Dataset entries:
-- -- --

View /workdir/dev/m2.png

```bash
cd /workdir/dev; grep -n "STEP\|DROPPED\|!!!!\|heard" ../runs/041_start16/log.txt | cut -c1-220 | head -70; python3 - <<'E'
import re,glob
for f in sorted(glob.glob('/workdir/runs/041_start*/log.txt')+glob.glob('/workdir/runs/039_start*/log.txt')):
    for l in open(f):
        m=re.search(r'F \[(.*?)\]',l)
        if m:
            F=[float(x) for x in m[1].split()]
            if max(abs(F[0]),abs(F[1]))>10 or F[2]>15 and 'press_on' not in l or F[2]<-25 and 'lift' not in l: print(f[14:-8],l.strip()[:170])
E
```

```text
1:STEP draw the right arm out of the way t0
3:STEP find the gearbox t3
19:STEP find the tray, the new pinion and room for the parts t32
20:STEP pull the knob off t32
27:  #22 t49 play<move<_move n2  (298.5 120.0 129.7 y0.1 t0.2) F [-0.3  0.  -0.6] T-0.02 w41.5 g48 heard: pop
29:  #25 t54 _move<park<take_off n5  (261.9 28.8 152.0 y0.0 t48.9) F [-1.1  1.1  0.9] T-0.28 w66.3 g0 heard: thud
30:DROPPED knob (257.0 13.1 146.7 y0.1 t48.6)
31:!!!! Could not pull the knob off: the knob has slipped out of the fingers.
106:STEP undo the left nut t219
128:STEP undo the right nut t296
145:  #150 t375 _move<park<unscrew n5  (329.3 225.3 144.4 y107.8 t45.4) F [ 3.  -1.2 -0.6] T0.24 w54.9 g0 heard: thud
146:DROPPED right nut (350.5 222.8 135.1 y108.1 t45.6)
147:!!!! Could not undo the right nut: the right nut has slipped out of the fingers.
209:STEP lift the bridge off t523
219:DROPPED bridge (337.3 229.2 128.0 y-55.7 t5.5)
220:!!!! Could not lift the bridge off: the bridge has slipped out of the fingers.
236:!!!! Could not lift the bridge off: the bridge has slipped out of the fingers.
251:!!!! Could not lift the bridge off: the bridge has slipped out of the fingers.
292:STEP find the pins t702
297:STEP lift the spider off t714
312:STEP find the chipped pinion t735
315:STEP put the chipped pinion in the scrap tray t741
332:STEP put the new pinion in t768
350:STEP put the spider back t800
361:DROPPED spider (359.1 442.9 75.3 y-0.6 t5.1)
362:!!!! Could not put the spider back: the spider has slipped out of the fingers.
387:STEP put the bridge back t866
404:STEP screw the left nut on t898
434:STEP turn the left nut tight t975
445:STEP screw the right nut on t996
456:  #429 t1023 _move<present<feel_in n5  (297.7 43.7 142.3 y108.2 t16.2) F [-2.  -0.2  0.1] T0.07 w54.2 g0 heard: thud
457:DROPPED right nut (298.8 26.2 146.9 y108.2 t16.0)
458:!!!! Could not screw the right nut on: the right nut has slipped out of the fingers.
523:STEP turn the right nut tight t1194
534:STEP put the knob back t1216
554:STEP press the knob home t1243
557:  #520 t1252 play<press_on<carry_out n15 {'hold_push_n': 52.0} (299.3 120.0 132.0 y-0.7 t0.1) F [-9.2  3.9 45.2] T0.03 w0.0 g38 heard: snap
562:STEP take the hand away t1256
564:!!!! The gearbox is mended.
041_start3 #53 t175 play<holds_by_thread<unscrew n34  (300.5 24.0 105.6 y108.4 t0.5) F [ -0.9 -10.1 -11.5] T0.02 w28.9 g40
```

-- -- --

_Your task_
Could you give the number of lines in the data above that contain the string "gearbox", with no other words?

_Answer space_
2